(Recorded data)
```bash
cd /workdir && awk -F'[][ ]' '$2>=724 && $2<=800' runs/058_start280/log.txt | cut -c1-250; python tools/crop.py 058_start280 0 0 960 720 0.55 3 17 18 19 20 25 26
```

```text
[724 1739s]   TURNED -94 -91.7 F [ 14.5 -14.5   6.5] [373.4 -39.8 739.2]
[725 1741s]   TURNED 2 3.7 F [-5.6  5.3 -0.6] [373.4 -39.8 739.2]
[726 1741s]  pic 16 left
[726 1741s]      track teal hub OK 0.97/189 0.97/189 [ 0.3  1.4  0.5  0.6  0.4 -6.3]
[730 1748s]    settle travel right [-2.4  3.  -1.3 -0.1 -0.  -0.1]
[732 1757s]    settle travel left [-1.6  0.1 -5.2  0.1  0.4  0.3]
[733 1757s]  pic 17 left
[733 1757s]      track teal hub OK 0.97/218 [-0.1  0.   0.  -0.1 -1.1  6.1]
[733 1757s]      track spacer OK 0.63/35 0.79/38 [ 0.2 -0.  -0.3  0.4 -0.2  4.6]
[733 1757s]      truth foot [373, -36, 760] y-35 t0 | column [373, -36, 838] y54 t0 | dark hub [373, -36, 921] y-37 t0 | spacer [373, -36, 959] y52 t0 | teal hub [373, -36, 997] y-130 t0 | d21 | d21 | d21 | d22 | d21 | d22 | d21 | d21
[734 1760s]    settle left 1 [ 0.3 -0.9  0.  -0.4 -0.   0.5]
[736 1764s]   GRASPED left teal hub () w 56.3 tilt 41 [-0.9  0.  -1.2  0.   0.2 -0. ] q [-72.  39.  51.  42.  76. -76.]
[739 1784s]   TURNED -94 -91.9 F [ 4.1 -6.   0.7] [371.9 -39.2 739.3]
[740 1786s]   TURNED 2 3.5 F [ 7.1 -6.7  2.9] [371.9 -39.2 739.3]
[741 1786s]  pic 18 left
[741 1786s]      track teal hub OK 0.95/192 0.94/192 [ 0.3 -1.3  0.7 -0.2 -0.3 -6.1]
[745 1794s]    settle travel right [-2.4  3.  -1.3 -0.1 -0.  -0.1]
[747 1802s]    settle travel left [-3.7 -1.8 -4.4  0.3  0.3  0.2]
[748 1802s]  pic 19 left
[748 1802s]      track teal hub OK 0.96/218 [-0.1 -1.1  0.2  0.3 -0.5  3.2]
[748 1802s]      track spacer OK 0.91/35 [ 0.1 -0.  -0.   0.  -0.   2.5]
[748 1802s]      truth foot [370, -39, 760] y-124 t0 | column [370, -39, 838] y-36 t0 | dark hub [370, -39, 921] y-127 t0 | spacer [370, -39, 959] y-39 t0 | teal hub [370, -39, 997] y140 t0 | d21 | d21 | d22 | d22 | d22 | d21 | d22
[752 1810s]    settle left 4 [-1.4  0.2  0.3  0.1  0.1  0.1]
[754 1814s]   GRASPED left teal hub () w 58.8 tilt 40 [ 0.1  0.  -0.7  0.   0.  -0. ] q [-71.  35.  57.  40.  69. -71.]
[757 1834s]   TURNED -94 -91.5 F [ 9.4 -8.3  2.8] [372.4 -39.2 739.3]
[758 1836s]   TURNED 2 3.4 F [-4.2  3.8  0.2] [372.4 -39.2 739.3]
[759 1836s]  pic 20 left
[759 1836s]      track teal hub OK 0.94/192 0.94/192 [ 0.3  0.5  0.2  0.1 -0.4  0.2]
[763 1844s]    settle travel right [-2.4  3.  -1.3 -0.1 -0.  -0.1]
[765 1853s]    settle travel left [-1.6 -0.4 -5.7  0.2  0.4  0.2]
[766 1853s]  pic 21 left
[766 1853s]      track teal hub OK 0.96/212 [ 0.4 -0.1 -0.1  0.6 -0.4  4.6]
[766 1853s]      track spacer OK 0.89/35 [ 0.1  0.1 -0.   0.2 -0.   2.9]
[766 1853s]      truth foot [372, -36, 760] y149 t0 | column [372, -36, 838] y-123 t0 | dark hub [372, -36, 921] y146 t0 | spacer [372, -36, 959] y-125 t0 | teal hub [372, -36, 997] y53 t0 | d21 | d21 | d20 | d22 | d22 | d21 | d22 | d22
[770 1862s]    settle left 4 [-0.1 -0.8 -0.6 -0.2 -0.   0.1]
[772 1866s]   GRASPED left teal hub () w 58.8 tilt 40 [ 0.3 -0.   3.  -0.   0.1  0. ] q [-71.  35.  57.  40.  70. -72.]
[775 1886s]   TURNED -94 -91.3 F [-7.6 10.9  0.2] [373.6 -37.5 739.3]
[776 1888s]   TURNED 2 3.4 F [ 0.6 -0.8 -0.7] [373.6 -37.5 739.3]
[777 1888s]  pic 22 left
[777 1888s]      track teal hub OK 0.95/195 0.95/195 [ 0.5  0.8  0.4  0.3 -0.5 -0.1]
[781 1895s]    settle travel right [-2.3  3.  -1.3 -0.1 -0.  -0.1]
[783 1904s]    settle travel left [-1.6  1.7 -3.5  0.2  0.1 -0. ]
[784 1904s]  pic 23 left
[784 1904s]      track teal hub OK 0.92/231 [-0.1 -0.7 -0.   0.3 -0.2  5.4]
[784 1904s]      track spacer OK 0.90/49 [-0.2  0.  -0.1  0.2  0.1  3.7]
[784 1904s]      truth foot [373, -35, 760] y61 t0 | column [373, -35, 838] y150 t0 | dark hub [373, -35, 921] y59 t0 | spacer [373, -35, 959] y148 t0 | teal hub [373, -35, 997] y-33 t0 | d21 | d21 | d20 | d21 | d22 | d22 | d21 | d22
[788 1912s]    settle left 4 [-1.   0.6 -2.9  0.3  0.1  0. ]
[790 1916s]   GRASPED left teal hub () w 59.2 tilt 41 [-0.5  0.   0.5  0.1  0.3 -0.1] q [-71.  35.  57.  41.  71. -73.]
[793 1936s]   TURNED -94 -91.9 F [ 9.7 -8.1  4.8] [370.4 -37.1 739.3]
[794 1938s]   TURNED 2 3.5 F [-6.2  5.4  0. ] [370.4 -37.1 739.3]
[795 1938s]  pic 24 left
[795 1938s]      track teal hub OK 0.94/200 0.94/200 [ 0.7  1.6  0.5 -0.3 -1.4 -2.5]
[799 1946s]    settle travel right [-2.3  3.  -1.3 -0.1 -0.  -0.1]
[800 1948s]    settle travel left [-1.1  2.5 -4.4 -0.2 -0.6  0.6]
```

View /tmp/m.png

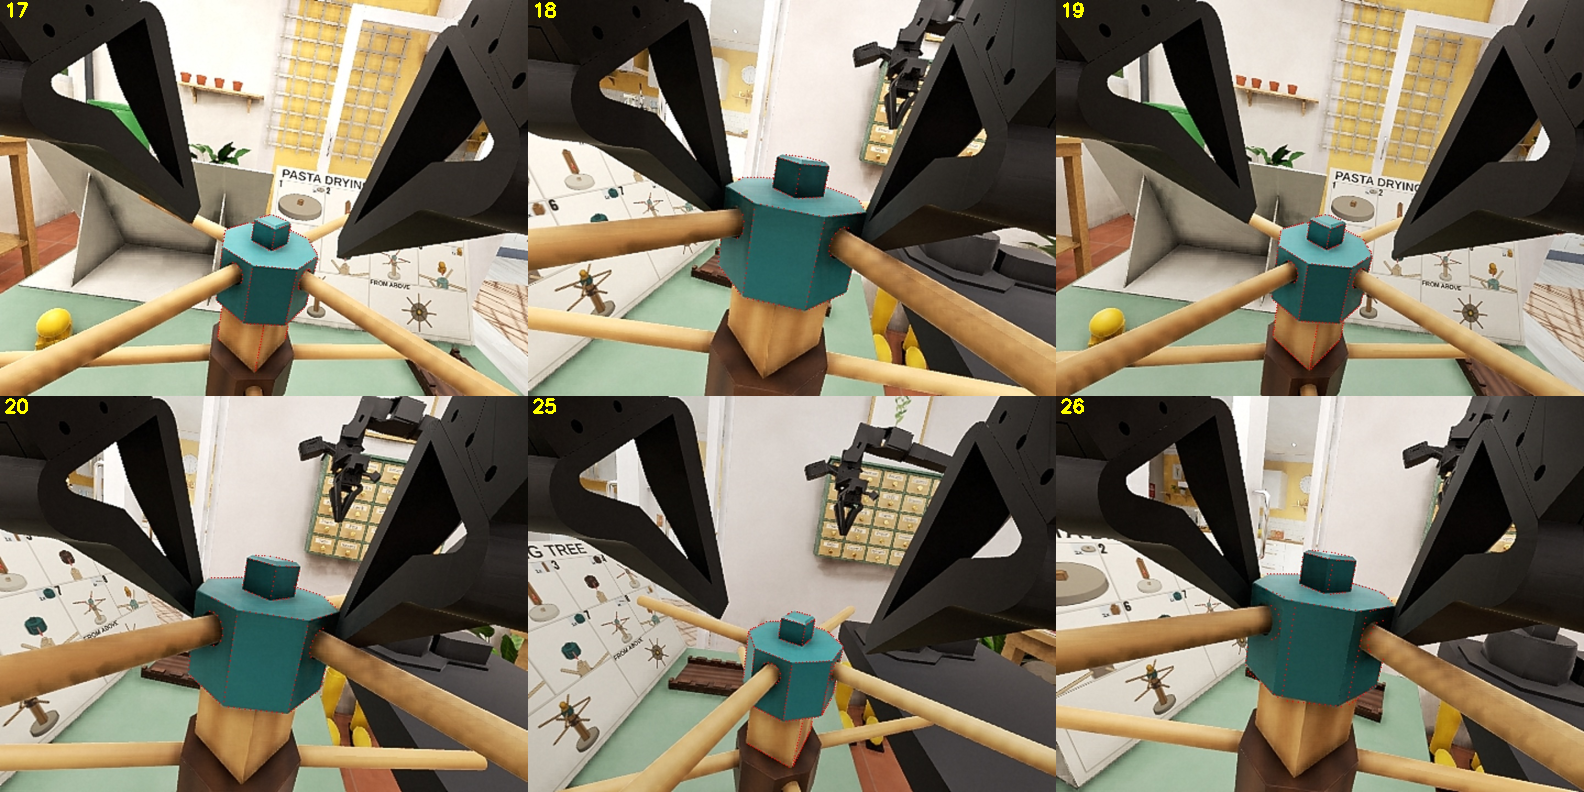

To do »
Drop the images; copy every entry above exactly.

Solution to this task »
```bash
cd /workdir && awk -F'[][ ]' '$2>=724 && $2<=800' runs/058_start280/log.txt | cut -c1-250; python tools/crop.py 058_start280 0 0 960 720 0.55 3 17 18 19 20 25 26
```

```text
[724 1739s]   TURNED -94 -91.7 F [ 14.5 -14.5   6.5] [373.4 -39.8 739.2]
[725 1741s]   TURNED 2 3.7 F [-5.6  5.3 -0.6] [373.4 -39.8 739.2]
[726 1741s]  pic 16 left
[726 1741s]      track teal hub OK 0.97/189 0.97/189 [ 0.3  1.4  0.5  0.6  0.4 -6.3]
[730 1748s]    settle travel right [-2.4  3.  -1.3 -0.1 -0.  -0.1]
[732 1757s]    settle travel left [-1.6  0.1 -5.2  0.1  0.4  0.3]
[733 1757s]  pic 17 left
[733 1757s]      track teal hub OK 0.97/218 [-0.1  0.   0.  -0.1 -1.1  6.1]
[733 1757s]      track spacer OK 0.63/35 0.79/38 [ 0.2 -0.  -0.3  0.4 -0.2  4.6]
[733 1757s]      truth foot [373, -36, 760] y-35 t0 | column [373, -36, 838] y54 t0 | dark hub [373, -36, 921] y-37 t0 | spacer [373, -36, 959] y52 t0 | teal hub [373, -36, 997] y-130 t0 | d21 | d21 | d21 | d22 | d21 | d22 | d21 | d21
[734 1760s]    settle left 1 [ 0.3 -0.9  0.  -0.4 -0.   0.5]
[736 1764s]   GRASPED left teal hub () w 56.3 tilt 41 [-0.9  0.  -1.2  0.   0.2 -0. ] q [-72.  39.  51.  42.  76. -76.]
[739 1784s]   TURNED -94 -91.9 F [ 4.1 -6.   0.7] [371.9 -39.2 739.3]
[740 1786s]   TURNED 2 3.5 F [ 7.1 -6.7  2.9] [371.9 -39.2 739.3]
[741 1786s]  pic 18 left
[741 1786s]      track teal hub OK 0.95/192 0.94/192 [ 0.3 -1.3  0.7 -0.2 -0.3 -6.1]
[745 1794s]    settle travel right [-2.4  3.  -1.3 -0.1 -0.  -0.1]
[747 1802s]    settle travel left [-3.7 -1.8 -4.4  0.3  0.3  0.2]
[748 1802s]  pic 19 left
[748 1802s]      track teal hub OK 0.96/218 [-0.1 -1.1  0.2  0.3 -0.5  3.2]
[748 1802s]      track spacer OK 0.91/35 [ 0.1 -0.  -0.   0.  -0.   2.5]
[748 1802s]      truth foot [370, -39, 760] y-124 t0 | column [370, -39, 838] y-36 t0 | dark hub [370, -39, 921] y-127 t0 | spacer [370, -39, 959] y-39 t0 | teal hub [370, -39, 997] y140 t0 | d21 | d21 | d22 | d22 | d22 | d21 | d22
[752 1810s]    settle left 4 [-1.4  0.2  0.3  0.1  0.1  0.1]
[754 1814s]   GRASPED left teal hub () w 58.8 tilt 40 [ 0.1  0.  -0.7  0.   0.  -0. ] q [-71.  35.  57.  40.  69. -71.]
[757 1834s]   TURNED -94 -91.5 F [ 9.4 -8.3  2.8] [372.4 -39.2 739.3]
[758 1836s]   TURNED 2 3.4 F [-4.2  3.8  0.2] [372.4 -39.2 739.3]
[759 1836s]  pic 20 left
[759 1836s]      track teal hub OK 0.94/192 0.94/192 [ 0.3  0.5  0.2  0.1 -0.4  0.2]
[763 1844s]    settle travel right [-2.4  3.  -1.3 -0.1 -0.  -0.1]
[765 1853s]    settle travel left [-1.6 -0.4 -5.7  0.2  0.4  0.2]
[766 1853s]  pic 21 left
[766 1853s]      track teal hub OK 0.96/212 [ 0.4 -0.1 -0.1  0.6 -0.4  4.6]
[766 1853s]      track spacer OK 0.89/35 [ 0.1  0.1 -0.   0.2 -0.   2.9]
[766 1853s]      truth foot [372, -36, 760] y149 t0 | column [372, -36, 838] y-123 t0 | dark hub [372, -36, 921] y146 t0 | spacer [372, -36, 959] y-125 t0 | teal hub [372, -36, 997] y53 t0 | d21 | d21 | d20 | d22 | d22 | d21 | d22 | d22
[770 1862s]    settle left 4 [-0.1 -0.8 -0.6 -0.2 -0.   0.1]
[772 1866s]   GRASPED left teal hub () w 58.8 tilt 40 [ 0.3 -0.   3.  -0.   0.1  0. ] q [-71.  35.  57.  40.  70. -72.]
[775 1886s]   TURNED -94 -91.3 F [-7.6 10.9  0.2] [373.6 -37.5 739.3]
[776 1888s]   TURNED 2 3.4 F [ 0.6 -0.8 -0.7] [373.6 -37.5 739.3]
[777 1888s]  pic 22 left
[777 1888s]      track teal hub OK 0.95/195 0.95/195 [ 0.5  0.8  0.4  0.3 -0.5 -0.1]
[781 1895s]    settle travel right [-2.3  3.  -1.3 -0.1 -0.  -0.1]
[783 1904s]    settle travel left [-1.6  1.7 -3.5  0.2  0.1 -0. ]
[784 1904s]  pic 23 left
[784 1904s]      track teal hub OK 0.92/231 [-0.1 -0.7 -0.   0.3 -0.2  5.4]
[784 1904s]      track spacer OK 0.90/49 [-0.2  0.  -0.1  0.2  0.1  3.7]
[784 1904s]      truth foot [373, -35, 760] y61 t0 | column [373, -35, 838] y150 t0 | dark hub [373, -35, 921] y59 t0 | spacer [373, -35, 959] y148 t0 | teal hub [373, -35, 997] y-33 t0 | d21 | d21 | d20 | d21 | d22 | d22 | d21 | d22
[788 1912s]    settle left 4 [-1.   0.6 -2.9  0.3  0.1  0. ]
[790 1916s]   GRASPED left teal hub () w 59.2 tilt 41 [-0.5  0.   0.5  0.1  0.3 -0.1] q [-71.  35.  57.  41.  71. -73.]
[793 1936s]   TURNED -94 -91.9 F [ 9.7 -8.1  4.8] [370.4 -37.1 739.3]
[794 1938s]   TURNED 2 3.5 F [-6.2  5.4  0. ] [370.4 -37.1 739.3]
[795 1938s]  pic 24 left
[795 1938s]      track teal hub OK 0.94/200 0.94/200 [ 0.7  1.6  0.5 -0.3 -1.4 -2.5]
[799 1946s]    settle travel right [-2.3  3.  -1.3 -0.1 -0.  -0.1]
[800 1948s]    settle travel left [-1.1  2.5 -4.4 -0.2 -0.6  0.6]
```

View /tmp/m.png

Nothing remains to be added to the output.